Bossa Studio, co większym wyjadaczom „rzeczy-tak-dziwnych-że-aż-tak głupich-że-aż-fajnych”, kojarzy się właściwie tylko z jednym – z ogromną potrzebą przerobienia naszych mózgownic w parówki. Jako wielka fanka dziwadeł rodem z najczarniejszych kątków Internetu, niemalże zamieniłam się w słup soli (dosłownie), gdy mym oczom ukazała się nowa produkcja twórców Surgeon Simulator i I Am Bread.

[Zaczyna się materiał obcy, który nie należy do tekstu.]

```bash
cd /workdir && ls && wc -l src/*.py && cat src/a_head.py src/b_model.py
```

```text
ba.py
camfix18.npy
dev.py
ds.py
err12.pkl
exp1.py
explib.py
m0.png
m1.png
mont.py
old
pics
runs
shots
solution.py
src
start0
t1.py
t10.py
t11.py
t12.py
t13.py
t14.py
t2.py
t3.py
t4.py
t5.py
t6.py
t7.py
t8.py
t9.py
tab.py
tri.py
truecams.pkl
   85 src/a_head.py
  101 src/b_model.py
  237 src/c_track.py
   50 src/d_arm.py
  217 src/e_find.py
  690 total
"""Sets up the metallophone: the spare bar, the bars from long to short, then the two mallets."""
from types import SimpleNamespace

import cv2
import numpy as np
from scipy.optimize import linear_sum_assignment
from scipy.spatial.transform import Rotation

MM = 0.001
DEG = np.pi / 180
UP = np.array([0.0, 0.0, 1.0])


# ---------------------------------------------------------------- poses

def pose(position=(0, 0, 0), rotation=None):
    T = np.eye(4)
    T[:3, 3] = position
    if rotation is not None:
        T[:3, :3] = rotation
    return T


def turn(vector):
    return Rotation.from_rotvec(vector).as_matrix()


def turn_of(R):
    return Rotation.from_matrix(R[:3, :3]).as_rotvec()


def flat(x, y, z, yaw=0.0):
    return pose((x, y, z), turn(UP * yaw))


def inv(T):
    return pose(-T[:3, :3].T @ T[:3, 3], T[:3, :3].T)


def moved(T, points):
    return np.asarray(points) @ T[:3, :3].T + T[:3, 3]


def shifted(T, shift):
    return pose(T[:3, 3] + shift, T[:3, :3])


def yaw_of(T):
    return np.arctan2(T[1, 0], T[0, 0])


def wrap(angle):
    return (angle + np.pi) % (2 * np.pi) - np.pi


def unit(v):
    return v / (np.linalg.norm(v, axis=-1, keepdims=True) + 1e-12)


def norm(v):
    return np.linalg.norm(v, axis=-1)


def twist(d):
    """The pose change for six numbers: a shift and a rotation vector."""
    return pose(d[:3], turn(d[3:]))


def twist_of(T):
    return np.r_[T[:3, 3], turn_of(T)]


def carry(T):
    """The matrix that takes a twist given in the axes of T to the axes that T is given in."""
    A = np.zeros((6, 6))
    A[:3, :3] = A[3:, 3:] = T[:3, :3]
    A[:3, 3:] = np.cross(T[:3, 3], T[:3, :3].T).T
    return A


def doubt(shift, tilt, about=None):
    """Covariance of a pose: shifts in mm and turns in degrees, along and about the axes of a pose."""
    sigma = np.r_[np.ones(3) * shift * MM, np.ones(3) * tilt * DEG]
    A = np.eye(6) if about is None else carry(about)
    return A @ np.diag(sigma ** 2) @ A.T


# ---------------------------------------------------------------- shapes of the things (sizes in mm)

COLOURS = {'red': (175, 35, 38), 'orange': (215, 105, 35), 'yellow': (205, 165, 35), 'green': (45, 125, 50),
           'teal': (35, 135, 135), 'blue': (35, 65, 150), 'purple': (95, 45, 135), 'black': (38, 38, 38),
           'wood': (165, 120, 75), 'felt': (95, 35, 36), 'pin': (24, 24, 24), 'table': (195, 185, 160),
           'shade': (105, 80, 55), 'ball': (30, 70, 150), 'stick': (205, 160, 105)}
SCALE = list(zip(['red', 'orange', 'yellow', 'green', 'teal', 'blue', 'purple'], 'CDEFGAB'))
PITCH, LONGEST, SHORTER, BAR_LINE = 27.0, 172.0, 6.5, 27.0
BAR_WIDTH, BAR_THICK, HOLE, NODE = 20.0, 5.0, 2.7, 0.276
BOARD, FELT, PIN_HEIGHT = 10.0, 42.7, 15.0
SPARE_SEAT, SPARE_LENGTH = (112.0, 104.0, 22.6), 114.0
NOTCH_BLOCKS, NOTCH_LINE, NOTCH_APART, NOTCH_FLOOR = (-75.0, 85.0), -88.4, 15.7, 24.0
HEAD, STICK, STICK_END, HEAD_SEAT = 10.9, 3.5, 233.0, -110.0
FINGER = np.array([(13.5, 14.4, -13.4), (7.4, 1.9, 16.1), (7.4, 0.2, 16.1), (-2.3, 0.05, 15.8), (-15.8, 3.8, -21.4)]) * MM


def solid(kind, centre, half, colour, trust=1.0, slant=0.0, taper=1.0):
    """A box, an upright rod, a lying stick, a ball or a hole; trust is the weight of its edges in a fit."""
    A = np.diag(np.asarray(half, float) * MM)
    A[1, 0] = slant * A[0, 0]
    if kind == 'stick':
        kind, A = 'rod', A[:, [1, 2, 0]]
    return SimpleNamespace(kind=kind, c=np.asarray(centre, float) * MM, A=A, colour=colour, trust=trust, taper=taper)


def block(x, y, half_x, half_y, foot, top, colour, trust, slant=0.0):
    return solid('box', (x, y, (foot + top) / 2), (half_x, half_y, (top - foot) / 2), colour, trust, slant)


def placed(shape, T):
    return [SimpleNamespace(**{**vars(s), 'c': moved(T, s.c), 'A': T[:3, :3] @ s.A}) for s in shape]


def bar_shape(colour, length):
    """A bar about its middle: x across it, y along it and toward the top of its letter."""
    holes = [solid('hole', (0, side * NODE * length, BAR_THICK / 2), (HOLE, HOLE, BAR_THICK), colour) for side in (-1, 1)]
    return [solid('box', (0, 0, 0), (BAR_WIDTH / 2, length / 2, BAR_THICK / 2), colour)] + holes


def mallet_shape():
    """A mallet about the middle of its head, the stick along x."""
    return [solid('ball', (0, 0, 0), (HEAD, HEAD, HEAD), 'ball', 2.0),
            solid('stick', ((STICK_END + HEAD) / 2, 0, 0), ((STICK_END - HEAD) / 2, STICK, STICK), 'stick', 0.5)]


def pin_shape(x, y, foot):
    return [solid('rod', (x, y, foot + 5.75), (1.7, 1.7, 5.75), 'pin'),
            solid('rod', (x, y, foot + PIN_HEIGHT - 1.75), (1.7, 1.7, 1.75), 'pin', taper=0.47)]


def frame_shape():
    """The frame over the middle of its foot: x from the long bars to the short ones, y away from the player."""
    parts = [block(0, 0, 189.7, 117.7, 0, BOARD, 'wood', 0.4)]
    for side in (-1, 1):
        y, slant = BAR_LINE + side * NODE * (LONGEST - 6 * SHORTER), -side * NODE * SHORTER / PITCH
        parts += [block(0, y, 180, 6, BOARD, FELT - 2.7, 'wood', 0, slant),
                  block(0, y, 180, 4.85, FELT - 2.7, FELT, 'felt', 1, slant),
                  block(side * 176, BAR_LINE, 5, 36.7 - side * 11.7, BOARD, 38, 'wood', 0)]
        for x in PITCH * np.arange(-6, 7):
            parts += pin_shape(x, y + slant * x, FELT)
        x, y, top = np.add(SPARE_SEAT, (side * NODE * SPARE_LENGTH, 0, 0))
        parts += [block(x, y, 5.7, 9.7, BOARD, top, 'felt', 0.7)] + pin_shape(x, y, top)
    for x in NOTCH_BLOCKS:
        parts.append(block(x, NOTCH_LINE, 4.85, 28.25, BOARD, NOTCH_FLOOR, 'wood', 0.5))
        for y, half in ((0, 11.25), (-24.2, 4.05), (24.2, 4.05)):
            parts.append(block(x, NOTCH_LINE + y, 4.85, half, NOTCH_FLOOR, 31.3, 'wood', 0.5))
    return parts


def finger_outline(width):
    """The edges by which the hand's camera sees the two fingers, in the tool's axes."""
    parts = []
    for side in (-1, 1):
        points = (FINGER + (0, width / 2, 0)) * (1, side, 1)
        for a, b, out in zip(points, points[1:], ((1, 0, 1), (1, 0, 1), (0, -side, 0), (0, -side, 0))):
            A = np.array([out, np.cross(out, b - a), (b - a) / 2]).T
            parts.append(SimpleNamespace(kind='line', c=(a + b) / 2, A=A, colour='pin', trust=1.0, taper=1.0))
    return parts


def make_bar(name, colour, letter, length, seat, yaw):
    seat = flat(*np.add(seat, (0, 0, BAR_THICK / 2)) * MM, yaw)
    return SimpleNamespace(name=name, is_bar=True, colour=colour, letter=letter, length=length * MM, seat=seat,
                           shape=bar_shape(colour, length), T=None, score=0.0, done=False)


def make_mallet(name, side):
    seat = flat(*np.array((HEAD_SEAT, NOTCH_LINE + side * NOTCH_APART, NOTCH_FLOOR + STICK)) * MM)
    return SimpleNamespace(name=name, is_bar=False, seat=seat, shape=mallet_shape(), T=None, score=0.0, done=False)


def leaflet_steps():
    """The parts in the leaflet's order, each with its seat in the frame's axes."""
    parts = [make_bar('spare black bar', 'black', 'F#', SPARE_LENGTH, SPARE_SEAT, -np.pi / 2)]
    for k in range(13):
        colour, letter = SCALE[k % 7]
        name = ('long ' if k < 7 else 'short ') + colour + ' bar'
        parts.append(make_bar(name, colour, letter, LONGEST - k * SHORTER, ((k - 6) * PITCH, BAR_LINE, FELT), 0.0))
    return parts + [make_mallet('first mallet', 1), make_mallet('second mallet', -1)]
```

Worlds Adrift, to całkiem ciekawie zapowiadająca się gra, o której panowie z Bossa Studio nieśmiało napominają od grudnia zeszłego roku. Wbrew pozorom – nie zwiastuje nam „beki nieskończonej”, dziwnego wykrzywienia mordek czy idealnego materiału na suto opalaną [sic!] imprezę.
Cóż, mogliśmy zobaczyć już wcześniej? Piękną grafikę (przywodzącą mi na myśl Shelter czy Journey), zmyślne przeplatanki z sandboxami survivalowymi, całą masę zabawy z tworzeniem, budowaniem, składaniem ( tak bardzo Minecraft <3) oraz – zabawę fizyką rodem z Surgeon Simulatora (czyli to, co tygryski lubią najbardziej – wszak, kto powiedział, że stała grawitacji na gwałt musi być stała?)
Więc dlaczego dzisiaj piszę o Worlds Adrift? Otóż, od kilku dni zobaczyć możemy najświeższy gameplay.
Jak widać, gra zaoferuje nam cykl dnia i nocy oraz coś w rodzaju „niezbędnika złotej rączki” (jeszcze więcej budowania!). Co więcej, Worlds Adrift ma gwarantować nam również całkiem fajne multiplayerowe wsparcie (drżycie moi najbliżsi, bo będę katować Was jak pięcioletnie dziecko).